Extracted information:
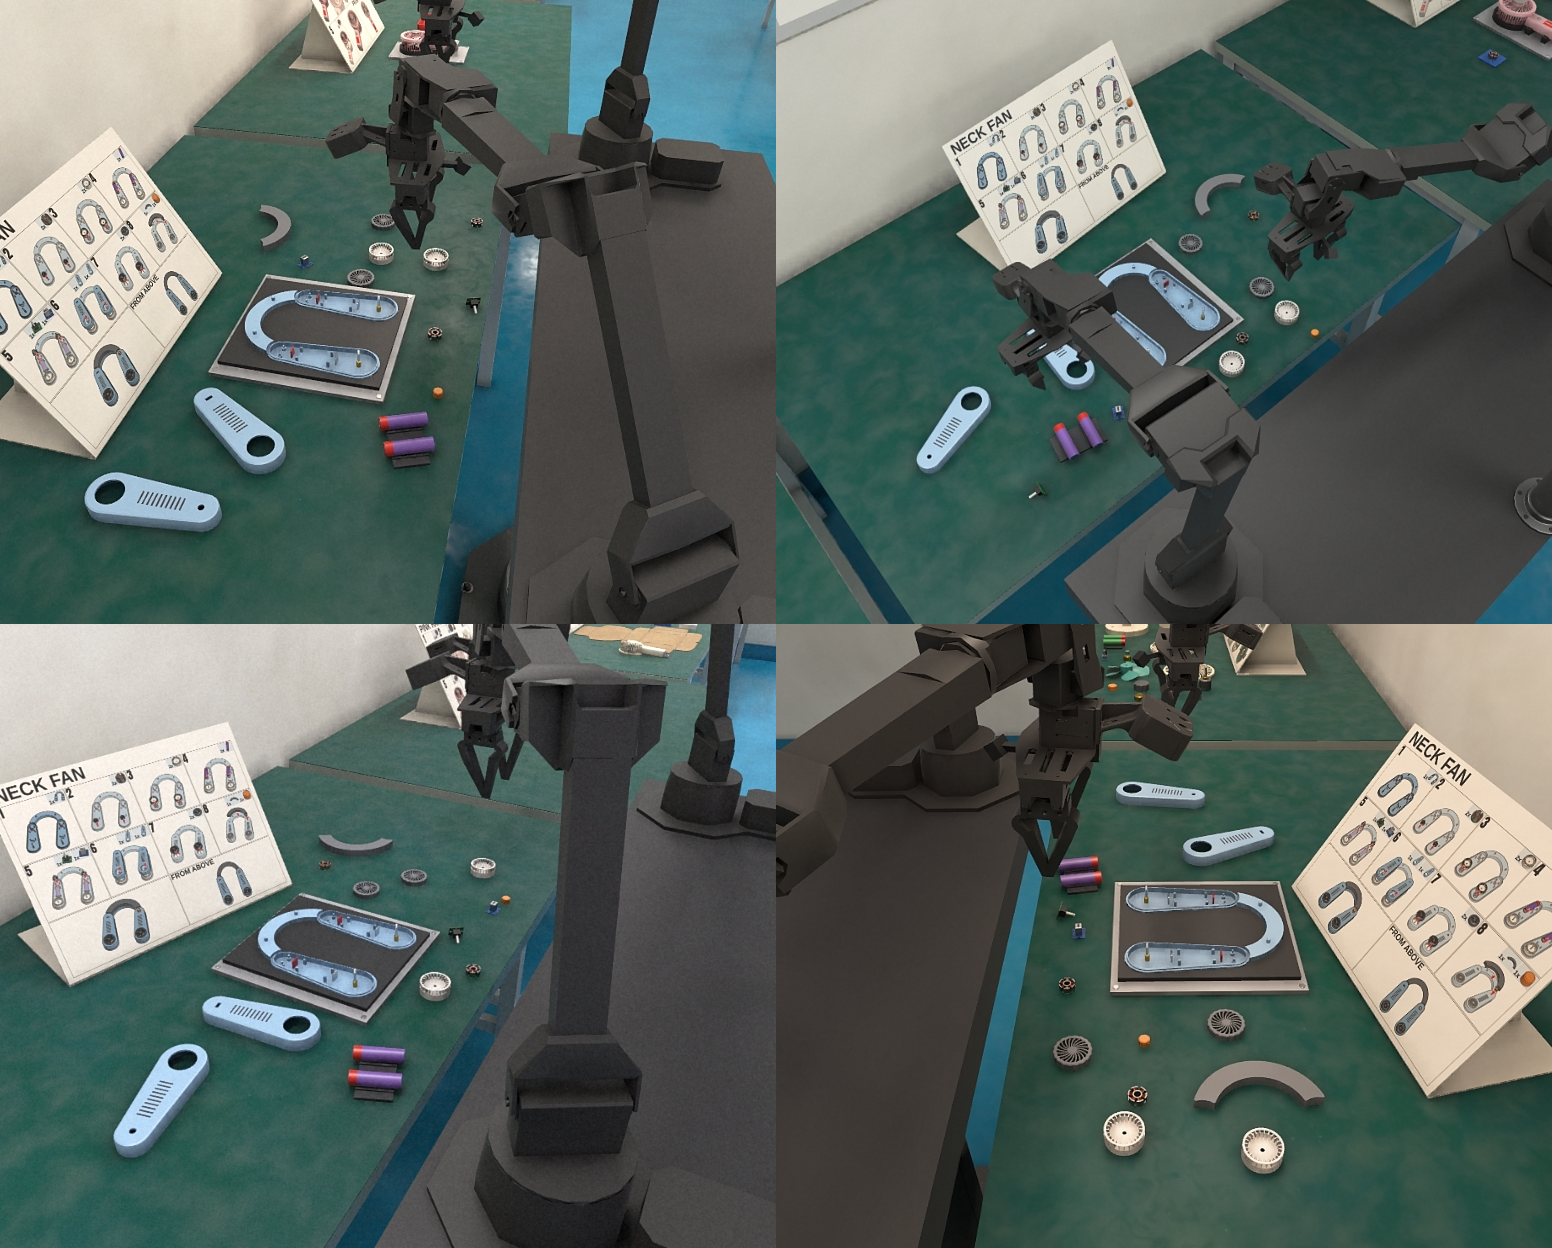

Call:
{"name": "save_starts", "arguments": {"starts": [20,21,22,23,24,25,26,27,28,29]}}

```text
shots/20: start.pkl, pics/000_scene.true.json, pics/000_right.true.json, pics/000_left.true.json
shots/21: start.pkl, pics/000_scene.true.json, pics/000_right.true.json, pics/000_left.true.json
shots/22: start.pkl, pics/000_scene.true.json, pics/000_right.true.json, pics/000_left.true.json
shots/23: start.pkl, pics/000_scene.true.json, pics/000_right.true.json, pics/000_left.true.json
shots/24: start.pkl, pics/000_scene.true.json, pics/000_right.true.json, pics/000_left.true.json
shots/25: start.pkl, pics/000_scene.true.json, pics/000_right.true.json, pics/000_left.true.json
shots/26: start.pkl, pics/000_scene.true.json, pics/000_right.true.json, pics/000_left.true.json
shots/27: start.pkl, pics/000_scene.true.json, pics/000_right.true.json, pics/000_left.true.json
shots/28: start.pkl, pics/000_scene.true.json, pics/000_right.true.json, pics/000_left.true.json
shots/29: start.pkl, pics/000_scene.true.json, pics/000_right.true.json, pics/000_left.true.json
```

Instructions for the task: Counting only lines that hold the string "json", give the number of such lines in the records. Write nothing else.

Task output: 10